When we transmute and transform our pain, 

when we let it change us, 

we let the sun shine again.

A quote to leave with you...

"I am not afraid of dying because I see myself in...you. You have come to learn with me and there is a lot of me within you. I am giving myself to you. If you have received some understanding, some compassion, and some awakening from me then I am continued in you. Later on, if someone wants to look for me, they just come to you and they see me". Thich Nhat Hanh


Wednesday, July 9, 2014

The power of vintage arts for raising your vibrations




Here's what my evenings have been looking like lately, once our girls are safely tucked up in bed.

A bit of chocolate, some peppermint tea, a good number of stitches on my needles and I'm a happy mama.

There's something so comforting about knitting, particularly in our colder months - the warmth of the wool, the brightness of the colours in our sometimes drab weather and the sheer meditative simplicity of one stitch after another. Something we can all benefit from, am I right?

This is the Milo vest, which I first discovered through Soulemama and have knitted several times before. This time for a fast growing Bethany in orange, claret and turquoise stripes.

As I write I'm sitting here enjoying the quiet of late eveningtime with the welcome company of my unencumbered thoughts and the rhythm of my knitting. 

It's blissful and creative. A joyful vintage meditation. And I think it's something we all aspire to. Handmade fun. Sleek simplicity. Transformed goodness.

You don't need expensive self-help books or years of lengthy self-analysis or even time to formally meditate each day to feel calm and grounded - sometimes you just need to get back to basics, like they did in the past naturally. A bit of knitting each day, some hand stitching, a homemade birthday card or tightening up the waistband on those too-big pants for your daughter - all are grounding, creative and simple in their intent. 

This is what we need. This is what transforms us organically. One stitch at a time.

So get into it Mamas, and manifest that simplicity you desire through good, old-fashioned handcrafts. My best wishes for simple days to you with love. Xx

Tuesday, July 8, 2014

Wide open wings



Nan passed away this week.

Such a kind and loving soul, she is one of the most pivotal people in my life. 

She taught me unconditional love through her actions, she protected me right up to her physical end and she and I made the most wonderful memories together.

I miss her strong hugs, her graceful smile and her boundless love for me.

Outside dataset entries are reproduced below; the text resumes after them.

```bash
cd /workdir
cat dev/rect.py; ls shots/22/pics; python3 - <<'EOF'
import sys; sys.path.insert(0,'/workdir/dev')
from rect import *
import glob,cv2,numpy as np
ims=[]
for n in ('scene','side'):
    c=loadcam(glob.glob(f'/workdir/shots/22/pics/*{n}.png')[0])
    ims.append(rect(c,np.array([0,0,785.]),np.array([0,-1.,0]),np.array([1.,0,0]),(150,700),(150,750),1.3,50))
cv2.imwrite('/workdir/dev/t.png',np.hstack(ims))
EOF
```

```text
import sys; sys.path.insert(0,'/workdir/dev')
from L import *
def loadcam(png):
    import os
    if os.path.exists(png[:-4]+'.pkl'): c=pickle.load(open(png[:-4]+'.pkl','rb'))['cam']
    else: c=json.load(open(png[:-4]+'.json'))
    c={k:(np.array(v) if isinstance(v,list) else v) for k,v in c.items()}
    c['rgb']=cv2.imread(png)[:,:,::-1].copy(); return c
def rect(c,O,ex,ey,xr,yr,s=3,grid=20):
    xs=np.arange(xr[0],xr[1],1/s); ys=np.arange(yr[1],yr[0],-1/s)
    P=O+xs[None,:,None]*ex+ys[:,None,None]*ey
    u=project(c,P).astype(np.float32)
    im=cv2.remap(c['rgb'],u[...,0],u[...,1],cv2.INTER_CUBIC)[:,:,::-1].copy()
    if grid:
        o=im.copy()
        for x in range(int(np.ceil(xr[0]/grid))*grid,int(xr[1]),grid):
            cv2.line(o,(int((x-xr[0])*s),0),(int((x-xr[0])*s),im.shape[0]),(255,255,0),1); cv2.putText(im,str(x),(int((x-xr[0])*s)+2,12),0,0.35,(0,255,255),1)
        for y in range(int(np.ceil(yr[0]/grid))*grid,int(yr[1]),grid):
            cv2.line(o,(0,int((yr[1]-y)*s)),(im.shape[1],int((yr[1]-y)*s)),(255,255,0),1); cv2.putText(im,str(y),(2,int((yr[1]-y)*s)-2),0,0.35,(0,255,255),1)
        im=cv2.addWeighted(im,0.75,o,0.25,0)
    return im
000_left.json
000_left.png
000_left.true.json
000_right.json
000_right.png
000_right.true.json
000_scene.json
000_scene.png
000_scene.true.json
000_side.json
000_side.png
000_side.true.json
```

I'm cracked open. Raw. Fragile. And I need care today as I grieve and heal.

I have a wound where I was holding on tight to Nan, and now she's gone it's raw and exposed.

But I want to air it out. I want to let my wound breathe and heal and form a scar. And in doing so remind me of that precious grandmotherly love, so that I may soar in this world with wide open wings.

For Nan and I.

Thursday, July 3, 2014

Forget habits, build rituals



Habits are so yesterday. Rituals are the new present.

I've been pondering on this lately because it seems that rituals are becoming a new buzzword - in the self-help field at least - but more and more in broader media circles. It might just be me that feels this, but either way it's a hot topic I'd love to start a juicy conversation with you right now.

So what's the deal? How are they different?

Glad you asked. Here's what I think...

Habits can be consciously built, but are mind-numbing once in place - we forget about them and they just happen, unexamined. They stem, it feels to me, from an ego-centred mindset, where behaviours and choices are placed on automatic pilot, left there to be the same forever - safe and predictable.

Rituals are so much more about love and intention and presence. They begin with intention and flow on throughout your day. Essentially, they're a mindful mama's best friend.

Just a short post for you today my friends. Enjoy these colder, inner times by building in some rituals to anchor your days to the divine.